Accordingly, the Framers drafted a new arrangement that would create a national government powerful enough to regulate the central elements requisite to develop and maintain a thriving country.
In Article I, section 8, the Framers listed and granted to Congress a set of broadly worded powers that would enable the national legislature to regulate critical areas of national life such as, for example, the national economy in matters of taxes, money, and commerce.
To make sure the national government would be able to fully and broadly exercise its authority, the Framers included a critical clause at the end of Article I, Section 8.
That clause authorizes Congress:
“to make all laws which shall be necessary and proper” for exercising its powers.

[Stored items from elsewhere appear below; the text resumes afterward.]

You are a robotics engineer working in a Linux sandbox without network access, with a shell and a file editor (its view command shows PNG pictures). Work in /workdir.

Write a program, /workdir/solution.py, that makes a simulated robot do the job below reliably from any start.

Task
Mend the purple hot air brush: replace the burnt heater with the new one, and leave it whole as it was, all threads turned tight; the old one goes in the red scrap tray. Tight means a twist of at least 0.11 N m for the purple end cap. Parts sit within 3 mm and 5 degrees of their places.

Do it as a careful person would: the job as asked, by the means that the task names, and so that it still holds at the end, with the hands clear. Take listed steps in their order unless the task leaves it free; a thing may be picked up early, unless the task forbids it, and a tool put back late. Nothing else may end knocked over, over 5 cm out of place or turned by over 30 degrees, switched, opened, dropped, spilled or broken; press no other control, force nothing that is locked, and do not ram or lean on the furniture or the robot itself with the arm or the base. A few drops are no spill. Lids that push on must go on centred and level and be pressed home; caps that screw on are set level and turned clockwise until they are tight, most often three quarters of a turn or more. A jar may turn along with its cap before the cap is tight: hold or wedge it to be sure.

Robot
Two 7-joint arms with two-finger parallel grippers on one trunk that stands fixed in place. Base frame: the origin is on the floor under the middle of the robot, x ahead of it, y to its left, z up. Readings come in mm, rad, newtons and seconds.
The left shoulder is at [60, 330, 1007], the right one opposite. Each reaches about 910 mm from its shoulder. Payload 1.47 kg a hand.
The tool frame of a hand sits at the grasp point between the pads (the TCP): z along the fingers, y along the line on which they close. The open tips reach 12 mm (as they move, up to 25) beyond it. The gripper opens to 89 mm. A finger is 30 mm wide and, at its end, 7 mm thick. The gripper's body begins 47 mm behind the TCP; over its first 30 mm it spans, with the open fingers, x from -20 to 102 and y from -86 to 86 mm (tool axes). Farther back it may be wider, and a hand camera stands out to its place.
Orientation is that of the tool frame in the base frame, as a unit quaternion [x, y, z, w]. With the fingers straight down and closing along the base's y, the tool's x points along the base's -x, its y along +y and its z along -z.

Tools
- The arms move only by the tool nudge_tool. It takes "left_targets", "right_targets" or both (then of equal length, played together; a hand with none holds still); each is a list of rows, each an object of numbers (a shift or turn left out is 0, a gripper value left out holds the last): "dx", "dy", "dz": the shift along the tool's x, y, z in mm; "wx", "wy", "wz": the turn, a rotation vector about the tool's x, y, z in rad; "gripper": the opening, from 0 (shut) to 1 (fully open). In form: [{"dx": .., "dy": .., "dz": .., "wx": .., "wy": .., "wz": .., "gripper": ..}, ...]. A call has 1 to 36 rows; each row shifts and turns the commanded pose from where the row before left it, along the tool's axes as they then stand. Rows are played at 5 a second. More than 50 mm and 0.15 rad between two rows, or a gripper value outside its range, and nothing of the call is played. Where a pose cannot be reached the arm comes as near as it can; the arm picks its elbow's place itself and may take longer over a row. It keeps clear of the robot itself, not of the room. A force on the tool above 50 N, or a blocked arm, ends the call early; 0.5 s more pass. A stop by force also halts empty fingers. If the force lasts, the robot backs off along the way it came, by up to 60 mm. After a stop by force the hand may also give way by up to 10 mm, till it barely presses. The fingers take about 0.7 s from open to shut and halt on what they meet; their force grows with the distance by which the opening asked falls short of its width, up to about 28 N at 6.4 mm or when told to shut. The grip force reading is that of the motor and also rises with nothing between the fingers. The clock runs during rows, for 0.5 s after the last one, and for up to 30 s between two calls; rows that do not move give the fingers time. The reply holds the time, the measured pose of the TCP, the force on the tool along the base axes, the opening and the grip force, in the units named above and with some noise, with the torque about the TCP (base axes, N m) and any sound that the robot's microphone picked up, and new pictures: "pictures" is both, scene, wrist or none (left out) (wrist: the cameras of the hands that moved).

Additionally, to make clear the supremacy of national law over state law, on matters where the two might run into conflict, the Framers wrote in Article VI: “This Constitution, and the laws of the United States which shall be made in pursuance thereof…, shall be the supreme law of the land.”
As the United States economy has grown from a small local farming economy, to a national industrial economy, to an international post-industrial economy, majorities of voters have recognized the rising complexities and problems—social, political, and economic—that have emerged from these changes and mushroomed to national proportions.
Accordingly, in numerous national elections over the decades, voters have urged at critical times that the national government devote national attention, distribute national resources, and devise national solutions to these complexities and problems.
The national government has often heeded the voters and stepped in. It has done so because there is no language in the Constitution that limits the concepts, purposes, effects, and consequences of taxes, money, and commerce—and the power granted to Congress to regulate these broad subjects—to the limited understandings that these words held in the small farming world of the 18th century.
The early decisions of the Supreme Court, authored by the generation of jurists closest to the Framers, recognized and declared that the words and power relationships the Constitution established should be flexible and adaptable, not only to meet the needs of the Framers’ era but also and more importantly, to meet the needs of future generations of Americans.
In his landmark 1819 decision in McCulloch v. Maryland, Chief Justice John Marshall wrote for the Court that the:
“Constitution [is] intended to endure for ages to come, and, consequently, to be adapted to the various crises of human affairs.”
Justice Joseph Story similarly expressed this view when, in the 1816 case of Martin v. Hunter’s Lessee, he wrote for the Court:
“The Constitution unavoidably deals in general language….The instrument was not intended to provide merely for the exigencies of a few years, but was to endure through a long lapse of ages, the events of which were locked up in the inscrutable purposes of Providence.”
Additionally, and very importantly, the Supreme Court also articulated from the outset the general parameters of these broad national powers as against the powers of the states. Those general constitutional parameters have continued to operate to this day.
In the words of Chief Justice Marshall, in the 1824 case of Gibbons v. Ogden, the Court declared:
“If Congress has the power to regulate it, that power must be exercised whenever the subject exists. If it exists within the states…, then the power of Congress may be exercised within a state.”
Accordingly the Tenth Amendment, which reserves to the states the powers “not delegated” to the federal government, leaves the powers of the states intact—except where the Constitution explicitly limits those state powers, or where the Constitution, by the broad powers granted to the national government, authorizes the national government to exercise its powers across states and within states.
Federalism, as delineated in the Constitution and upheld by the U.S. Supreme through the centuries, exists and endures. But it is an arrangement that tilts power in favor of the national government.